Última noite no Porto. Amanhã sigo para o Ribatejo, onde visitarei o meu querido Rui Germano. De lá, retorno ao Brasil, na quarta.
É sempre muito bom estar por aqui. Nos últimos tempos, tenho conseguido vir pra cá todo ano. E, pelo que tudo indica, voltarei no próximo também; meu solo, “Todos os Sonhos do Mundo”, foi convidado para ser apresentado em Lisboa e Bragança e, numa forçada de barra, em Rio Maior, também. Continuo forçando a barra para ver se chego à Galícia, na Espanha. Hei de conseguir!
Mas é para falar de Portugal este texto.
Tenho uma relação de muito amor com o país. Vivi sete anos em Lisboa, durante os anos 1990. Completei os meus 30 anos de idade aqui. Não é pouco; é, sem nenhuma dúvida, um dos momentos mais importantes da vida de qualquer pessoa. É quando deixamos a adolescência de vez e entramos na fase adulta; um divisor de águas, portanto.
As músicas que ouvi, os livros que li, os filmes que assisti neste período, passaram todos pelo crivo português. E, nesta fase, é o que determina o homem que acabei me tornando. Por isso, sou muito agradecido a Portugal. Parte importante da minha compreensão de mundo e de vida, passaram pelo filtro lusitano, em um momento – é bom dizer – muito importante para a história recente da Europa. A Comunidade Europeia estava sendo estruturada e, com isso, discutidas ações para cidadanias e liberdades, que acabariam por nortear os rumos do planeta no início deste século XXI.
Mas os olhos da juventude não enxergam tão longe assim. Quando se é jovem a gente quer mesmo é olhar para o lado, para os pares, para os iguais; muito embora eu fosse, desde sempre, um jovem diferente, como tinha sido uma criança diferente, como sou hoje um homem diferente.
Hoje, um tanto distanciado pelo tempo e por um oceano que nos separa, me atrevo a dizer muitas coisas de um Portugal que eu via, naquela época. Nem sempre com avaliações positivas, é verdade. O que eu achava: que o português era ingênuo e o brasileiro esperto; o que eu acho hoje: que o português é inteligente e o brasileiro, um completo imbecil. Será que preciso explicar? Tá bom, vamos lá.
Novamente, precisarei usar o tempo como discurso. Enquanto os brasileiros espertos do tempo que eu era jovem – eu, incluso – apostávamos na aventura e no que estávamos vivendo naquele momento, o português formulava itinerários divagando sobre o tempo e incertezas. Passados vinte e tantos anos, é fácil observar: nós, brasileiros, continuamos com todas as espertezas e certezas do mundo, enquanto o português ainda tenta formular seus itinerários e divaga acerca de tempos e incertezas.

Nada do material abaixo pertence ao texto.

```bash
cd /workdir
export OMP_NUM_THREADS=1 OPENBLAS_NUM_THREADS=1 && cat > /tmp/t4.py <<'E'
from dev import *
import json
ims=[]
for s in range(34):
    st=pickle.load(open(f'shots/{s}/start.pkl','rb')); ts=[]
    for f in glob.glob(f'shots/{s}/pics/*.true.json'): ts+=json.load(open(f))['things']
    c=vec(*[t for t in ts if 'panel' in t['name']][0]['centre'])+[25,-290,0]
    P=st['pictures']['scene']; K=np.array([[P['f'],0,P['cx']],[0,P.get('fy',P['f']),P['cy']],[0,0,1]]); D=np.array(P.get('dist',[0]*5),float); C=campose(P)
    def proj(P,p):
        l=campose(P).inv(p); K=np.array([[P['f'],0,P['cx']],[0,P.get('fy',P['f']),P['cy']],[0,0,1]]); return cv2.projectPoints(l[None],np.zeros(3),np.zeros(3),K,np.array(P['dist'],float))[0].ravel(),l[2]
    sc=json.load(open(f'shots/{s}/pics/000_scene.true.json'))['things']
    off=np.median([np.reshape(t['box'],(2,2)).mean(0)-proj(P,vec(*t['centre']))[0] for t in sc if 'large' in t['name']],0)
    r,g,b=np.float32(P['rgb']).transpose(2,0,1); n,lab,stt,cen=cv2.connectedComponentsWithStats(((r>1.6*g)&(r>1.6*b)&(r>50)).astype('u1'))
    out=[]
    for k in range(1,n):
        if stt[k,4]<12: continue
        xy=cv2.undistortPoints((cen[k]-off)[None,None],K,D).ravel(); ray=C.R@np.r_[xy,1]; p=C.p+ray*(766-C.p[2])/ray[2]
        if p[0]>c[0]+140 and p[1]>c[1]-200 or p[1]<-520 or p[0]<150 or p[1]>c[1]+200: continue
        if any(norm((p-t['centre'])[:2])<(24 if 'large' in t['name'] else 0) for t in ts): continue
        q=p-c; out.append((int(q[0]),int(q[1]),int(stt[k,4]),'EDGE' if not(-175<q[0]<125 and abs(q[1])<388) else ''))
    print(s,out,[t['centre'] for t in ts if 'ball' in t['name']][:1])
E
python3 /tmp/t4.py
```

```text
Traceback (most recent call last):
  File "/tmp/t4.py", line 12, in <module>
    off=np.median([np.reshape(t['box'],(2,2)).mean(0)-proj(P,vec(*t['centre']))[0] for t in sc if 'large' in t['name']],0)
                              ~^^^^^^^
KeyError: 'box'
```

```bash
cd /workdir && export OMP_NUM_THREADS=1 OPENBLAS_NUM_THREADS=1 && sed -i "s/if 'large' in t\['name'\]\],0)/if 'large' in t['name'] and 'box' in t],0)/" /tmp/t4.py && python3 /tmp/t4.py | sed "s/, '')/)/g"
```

Outro exemplo e agora trazendo a especulação para o meu mundo, o das artes. Enquanto nos auto-creditamos o povo que melhor sabe fazer telenovelas no planeta; Portugal, o ingênuo, importou diretores e produtores do mundo todo – brasileiros, incluso – treinou e aprendeu e, nos últimos anos, levou alguns Grammys como melhores fazedores de telenovelas do mundo. Um importante – e espertíssimo, só para não perder a piada – diretor brasileiro, que passou pela Globo, foi contratado, recentemente, para dirigir telenovelas aqui em Portugal e, na coletiva de imprensa que anunciava a sua contratação, disse bobagens. O espertalhão falou que estava vindo para ensinar os portugueses a fazerem telenovelas. Teve o contrato rescindido, óbvio. Com o pavio completamente queimado no Brasil, viu as portas portuguesas serem fechadas por conta de sua cavilosidade.
Parece pouco? Não é. E não é mesmo! Portugal teve a geringonça e nós, brasileiros, com toda a nossa astúcia, elegemos Bolsonaro.
Mas nem sei porque acabei chegando em política. Poderia ter utilizado exemplos da literatura, do cinema, da música (meu Deus, Portugal tem Rodrigo Leão!) ou até da neurociência (Antonio Damásio é português, vejam só!). O texto era para falar que estou deixando a cidade do Porto, rumo ao Ribatejo, e que matarei saudades do meu amigo Rui. Mas antes, temos um jantar hoje à noite na casa da encenadora Luisa Pinto e do lighting designer Bruno Santos, em Matosinhos. Vamos comer bacalhau e beber vinho. E, por ora, esquecer as diferenças. Das desavenças também. Afinal, temos muito o que fazer e meu solo “Todos os Sonhos do Mundo” recebeu convite para voltar à terrinha no próximo ano. Isso é muito; muito mesmo!
Enquanto Portugal cresceu muito nas últimas duas décadas, o Brasil só desceu a ladeira.